Research
Curing cancer remains a formidable challenge, largely because tumors are highly heterogeneous. At the time of diagnosis, a patient may already harbor billions of tumor cells comprising a vast number of genetically distinct subclones. While most subclonal mutations are biologically neutral, some confer a selective advantage under specific therapies. As a result, even when an initial treatment is effective, resistant subclones can survive, expand,
and ultimately drive relapse.
Despite broad recognition of tumor heterogeneity as a central obstacle, few therapeutic strategies explicitly address it. Until recently, this was primarily a technical limitation: it was not possible to track more than a small number of tumor clones simultaneously. Advances in cell barcoding technologies now enable the parallel tracking of thousands of subclones. By combining cell barcoding with high-throughput drug and CRISPR screens, single-cell sequencing, and biologically relevant tumor organoid models, we aim to develop rational therapeutic strategies that overcome tumor heterogeneity and prevent the emergence of resistant disease.
Therapeutic strategies
Precision Lethality​
​Most cancers require combination therapies to achieve durable responses, reflecting the underlying heterogeneity of tumor cell populations. Different drugs often eliminate different tumor subclones, but without lineage resolution it is difficult to determine which subclones are killed and which survive a given treatment. Instead, drug combinations are most commonly evaluated using drug synergy, defined as a greater-than-expected reduction in overall tumor viability compared to the effects of the individual drugs. While useful, synergy is a bulk measure and does not account for clonal heterogeneity or the survival of rare, resistant subpopulations.
We are developing a new strategy, termed Precision Lethality, that explicitly targets tumor heterogeneity. This approach relies on cell barcoding, where individual tumor cells are labeled with short, randomized DNA sequences that act as unique clonal identifiers. By tracking thousands of barcoded tumor subclones in parallel during drug treatment, we can directly quantify clonal survival and identify drugs with non-overlapping resistance profiles. This enables the rational selection of drug combinations that collectively eliminate resistant subclones, even in the absence of classical synergy. We apply Precision Lethality to identify treatments that complement standard-of-care chemotherapy in neuroblastoma and rhabdomyosarcoma.

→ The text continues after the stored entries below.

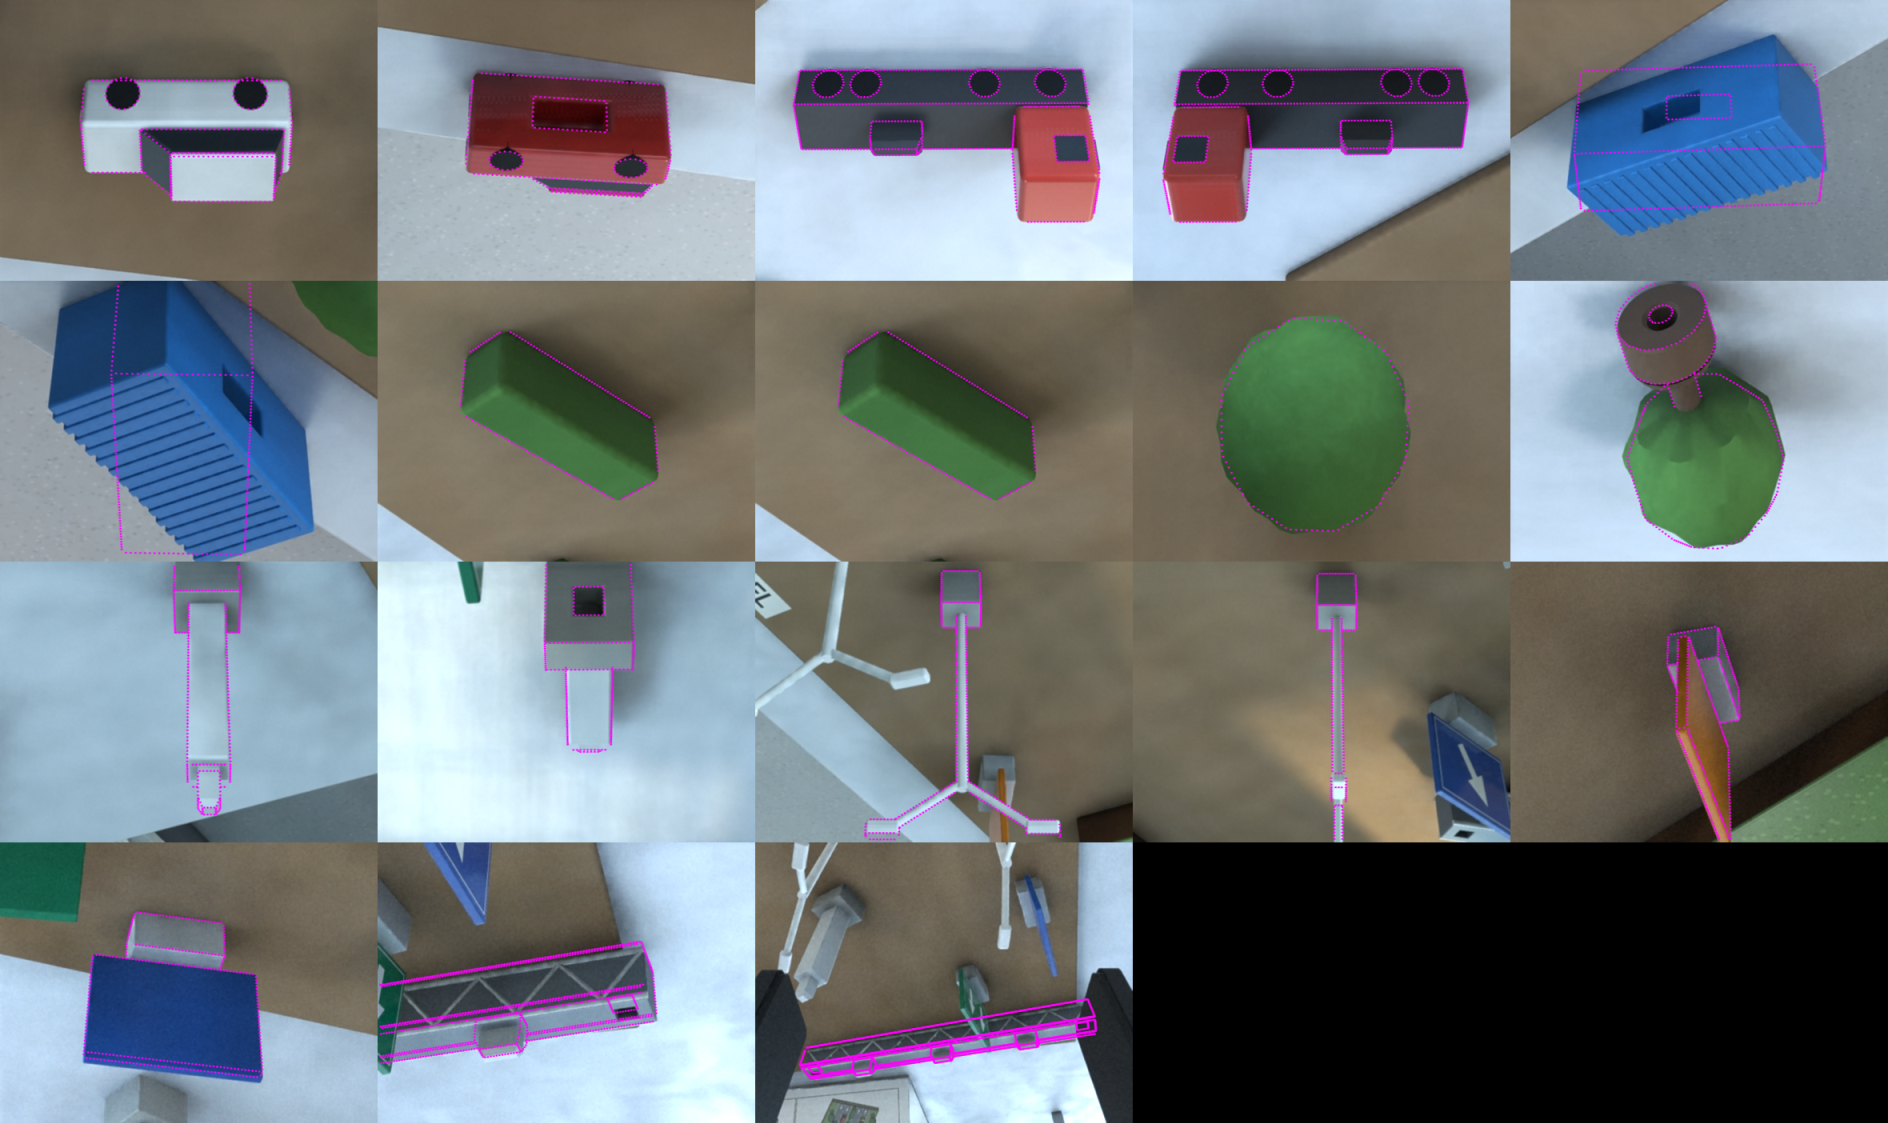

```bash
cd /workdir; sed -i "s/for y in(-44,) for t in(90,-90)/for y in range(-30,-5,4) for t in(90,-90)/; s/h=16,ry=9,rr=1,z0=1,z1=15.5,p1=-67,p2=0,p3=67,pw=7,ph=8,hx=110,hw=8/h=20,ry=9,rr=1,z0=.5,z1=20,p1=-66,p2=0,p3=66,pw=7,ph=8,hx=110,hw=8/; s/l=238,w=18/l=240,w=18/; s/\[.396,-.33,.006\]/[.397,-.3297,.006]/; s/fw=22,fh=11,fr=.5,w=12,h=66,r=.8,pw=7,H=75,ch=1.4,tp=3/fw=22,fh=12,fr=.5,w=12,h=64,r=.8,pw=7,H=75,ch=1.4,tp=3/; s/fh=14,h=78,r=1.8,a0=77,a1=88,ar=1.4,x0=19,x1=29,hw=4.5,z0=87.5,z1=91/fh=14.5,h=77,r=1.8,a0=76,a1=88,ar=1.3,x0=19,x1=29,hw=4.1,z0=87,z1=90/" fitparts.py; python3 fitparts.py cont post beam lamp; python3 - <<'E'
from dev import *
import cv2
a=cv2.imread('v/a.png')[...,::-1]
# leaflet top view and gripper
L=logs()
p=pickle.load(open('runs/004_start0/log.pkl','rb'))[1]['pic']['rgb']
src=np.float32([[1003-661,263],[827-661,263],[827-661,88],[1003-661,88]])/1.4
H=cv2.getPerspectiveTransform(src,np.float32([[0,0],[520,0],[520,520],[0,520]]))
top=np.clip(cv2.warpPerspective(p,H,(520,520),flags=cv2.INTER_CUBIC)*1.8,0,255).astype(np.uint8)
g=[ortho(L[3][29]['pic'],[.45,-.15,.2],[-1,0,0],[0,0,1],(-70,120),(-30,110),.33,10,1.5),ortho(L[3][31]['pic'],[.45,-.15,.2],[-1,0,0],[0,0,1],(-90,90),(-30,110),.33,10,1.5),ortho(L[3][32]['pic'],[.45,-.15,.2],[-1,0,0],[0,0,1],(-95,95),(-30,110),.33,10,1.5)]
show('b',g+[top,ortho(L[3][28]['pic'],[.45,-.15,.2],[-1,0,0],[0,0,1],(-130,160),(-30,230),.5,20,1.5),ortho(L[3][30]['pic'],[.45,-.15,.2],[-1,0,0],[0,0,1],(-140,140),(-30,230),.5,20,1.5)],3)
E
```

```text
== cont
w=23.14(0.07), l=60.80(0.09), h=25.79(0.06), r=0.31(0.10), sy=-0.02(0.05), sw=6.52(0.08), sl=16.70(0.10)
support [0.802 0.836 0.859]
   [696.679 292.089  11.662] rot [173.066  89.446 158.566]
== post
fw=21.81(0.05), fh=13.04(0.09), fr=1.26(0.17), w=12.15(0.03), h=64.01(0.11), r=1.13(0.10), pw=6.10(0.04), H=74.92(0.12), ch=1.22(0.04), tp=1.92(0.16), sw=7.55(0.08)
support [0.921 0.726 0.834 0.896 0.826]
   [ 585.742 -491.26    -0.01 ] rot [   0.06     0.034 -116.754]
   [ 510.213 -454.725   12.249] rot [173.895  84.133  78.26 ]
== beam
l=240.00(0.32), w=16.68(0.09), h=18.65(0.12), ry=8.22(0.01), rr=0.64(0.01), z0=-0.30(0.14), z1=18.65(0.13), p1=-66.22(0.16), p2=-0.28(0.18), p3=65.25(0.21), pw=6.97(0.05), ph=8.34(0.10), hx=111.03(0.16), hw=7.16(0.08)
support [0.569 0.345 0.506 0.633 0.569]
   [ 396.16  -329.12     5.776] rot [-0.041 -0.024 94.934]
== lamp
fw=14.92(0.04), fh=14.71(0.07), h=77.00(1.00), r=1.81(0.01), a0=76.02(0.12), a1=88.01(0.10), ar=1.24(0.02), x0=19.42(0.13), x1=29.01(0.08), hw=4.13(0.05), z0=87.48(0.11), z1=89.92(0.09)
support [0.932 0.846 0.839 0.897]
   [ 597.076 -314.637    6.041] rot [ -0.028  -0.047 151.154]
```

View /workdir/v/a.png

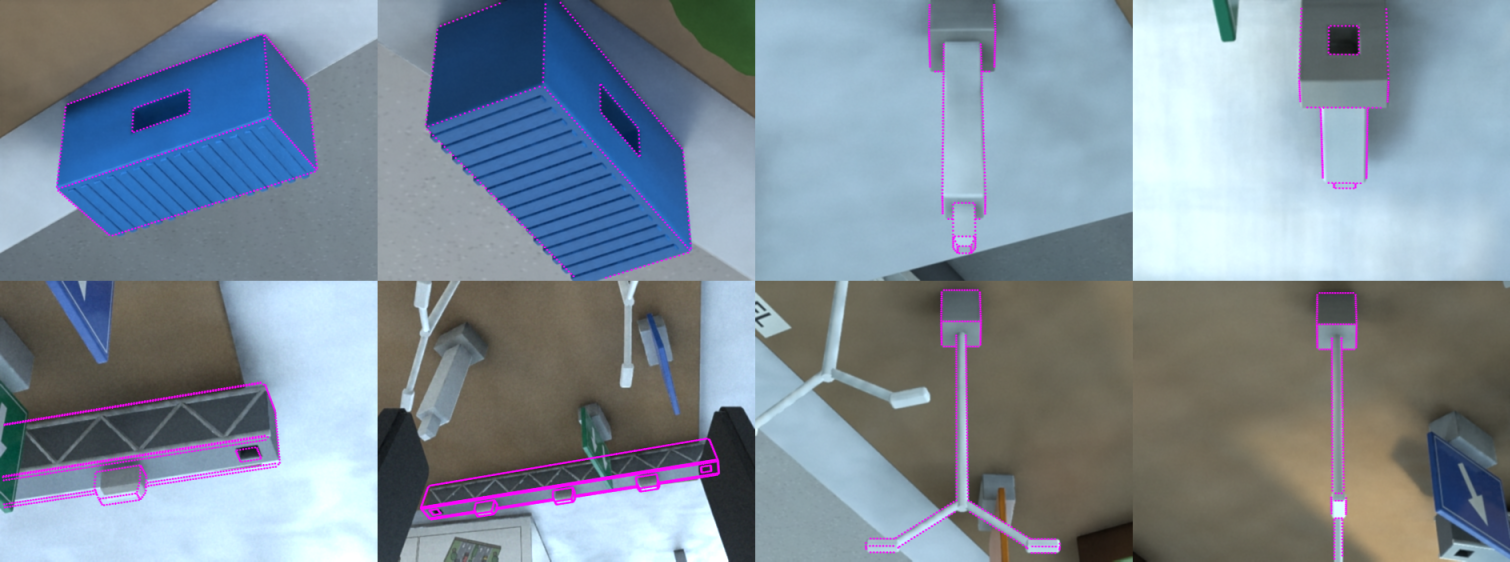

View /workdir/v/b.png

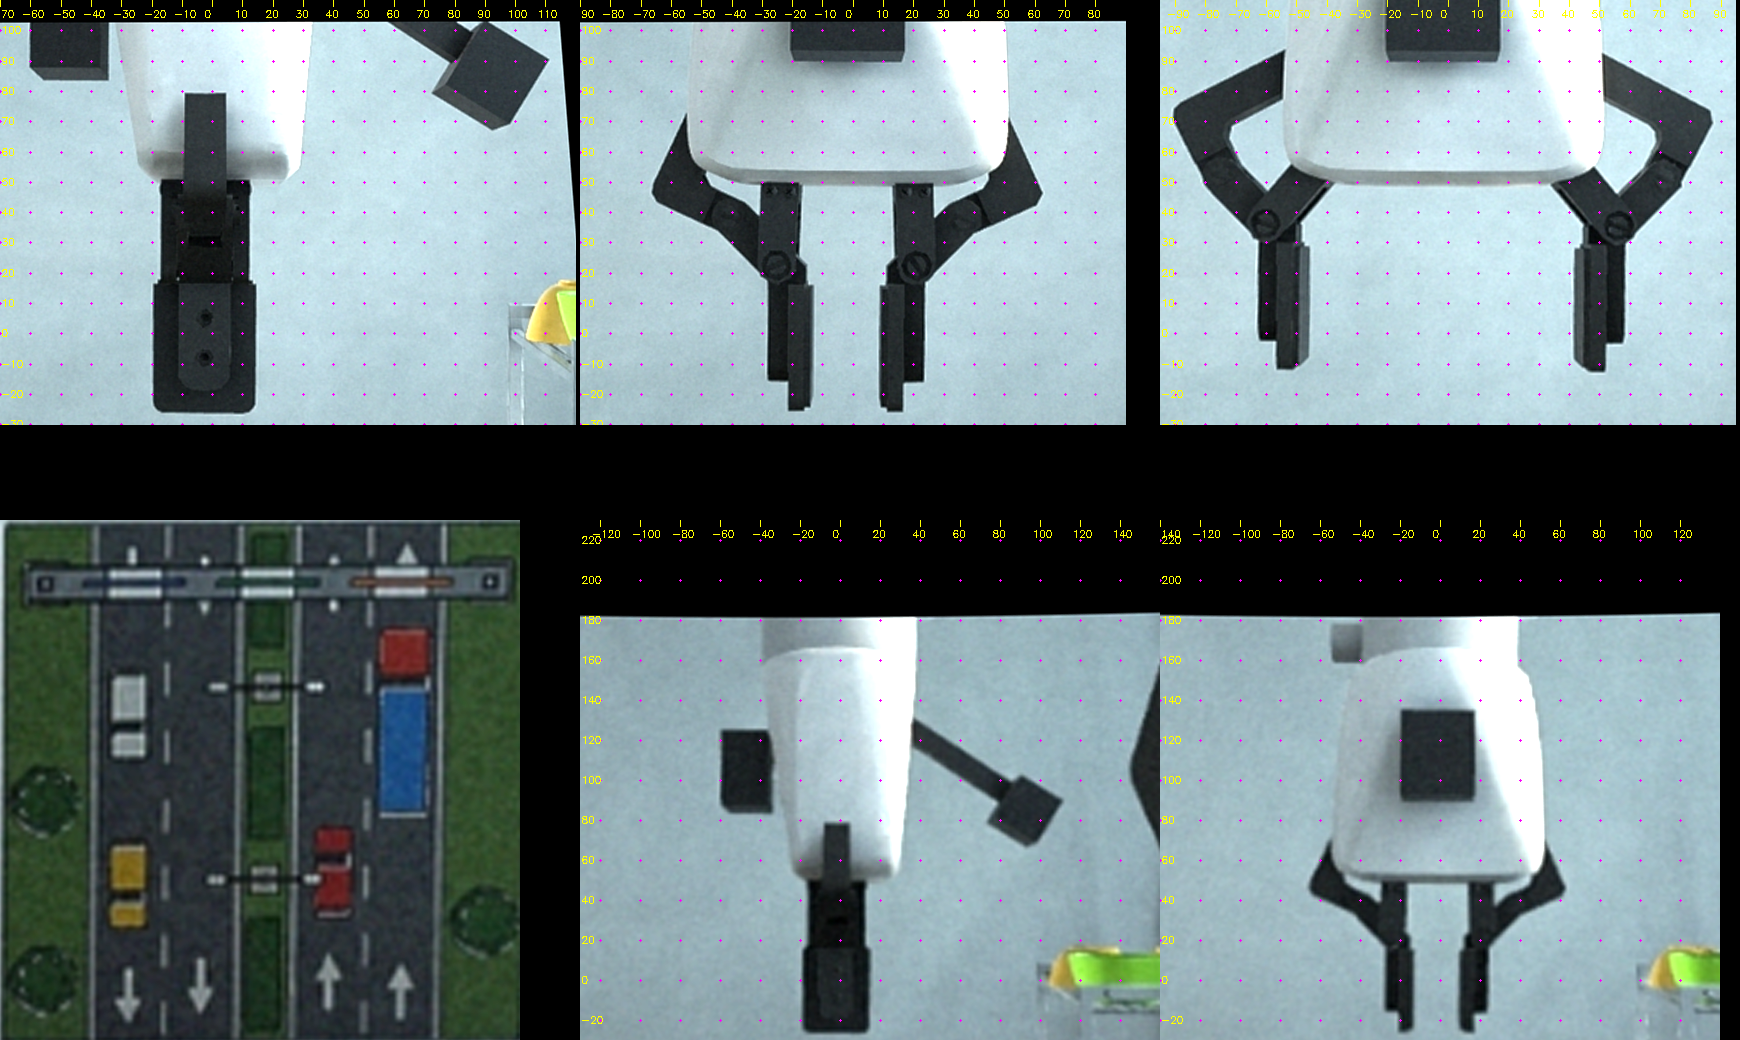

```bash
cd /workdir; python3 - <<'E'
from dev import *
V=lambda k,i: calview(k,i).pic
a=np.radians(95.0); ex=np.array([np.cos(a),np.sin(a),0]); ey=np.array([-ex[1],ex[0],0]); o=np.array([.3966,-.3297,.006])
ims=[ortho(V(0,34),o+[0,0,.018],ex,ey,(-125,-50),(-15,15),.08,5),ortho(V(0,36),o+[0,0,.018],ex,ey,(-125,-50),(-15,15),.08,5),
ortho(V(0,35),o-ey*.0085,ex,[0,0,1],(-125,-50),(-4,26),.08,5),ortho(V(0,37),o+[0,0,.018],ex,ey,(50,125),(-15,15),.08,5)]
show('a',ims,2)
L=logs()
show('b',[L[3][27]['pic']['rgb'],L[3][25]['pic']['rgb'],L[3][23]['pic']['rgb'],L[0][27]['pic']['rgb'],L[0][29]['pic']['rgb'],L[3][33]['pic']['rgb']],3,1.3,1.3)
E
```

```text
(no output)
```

Radiopharmaceutical Therapy​​
Radiopharmaceutical Therapy (RPT) provides a strategy to overcome tumor
heterogeneity. While tumor cells vary in intrinsic radiosensitivity, most are susceptible to lethal DNA damage at sufficiently high radiation doses. Importantly, effective treatment does not require uniform target expression: radiation emitted from receptor-positive cells can kill neighboring tumor cells through cross-fire irradiation, enabling eradication of small tumor clusters despite heterogeneous receptor expression.
As shown in the figure, this is illustrated by a neuroblastoma patient treated with 177 Lu-DOTATATE targeting the SSTR2 receptor, where immunohistochemistry and PET/CT imaging reveal variable target expression across primary and metastatic lesions. Through our involvement in the analysis of this clinical trial led by our collaborator Jakob Stenman, we identified substantial inter- and intra-tumoral heterogeneity, motivating our efforts to develop next-generation RPT targets with more stable expression. In parallel, we use high-throughput screening to identify neuroblastoma-specific radiosensitizers that further enhance therapeutic efficacy in the presence of heterogeneity

Differentiation Therapy​​
Differentiation therapy is an established component of neuroblastoma treatment, where retinoic acid is administered after cytotoxic therapy to suppress residual tumor cells by driving them toward a differentiated, less malignant state. However, differentiation responses are often incomplete, reflecting phenotypic heterogeneity within the tumor cell population and allowing subsets of tumor cells to persist after treatment.
As illustrated in the figure, retinoic acid induces pronounced morphological changes consistent with neuronal differentiation, yet many tumor cells remain refractory. In collaboration with Malin Wickström, we previously performed large-scale drug screens using morphology-based readouts to identify compounds that induce neuronal differentiation beyond current standards of care. We are now following up these findings with validation experiments and combinatorial CRISPR and drug screens to identify clinically relevant drug combinations and genetic dependencies that enhance differentiation across heterogeneous tumor cell populations. Promising strategies are evaluated in tumoroid models and in vivo systems, with the goal of improving differentiation-based therapy and reducing relapse driven by phenotypic heterogeneity.

Tumor types
The lab primarily focuses on pediatric cancers. Despite the huge clinical importance, development in pediatric cancer lags substantially behind adult cancer, for example in the development of targeted therapies. The lab primarily works with neuroblastoma, which is the deadliest solid pediatric cancer apart from brain cancers, and rhabdomyosarcoma, where the high-risk subtype has very low survival.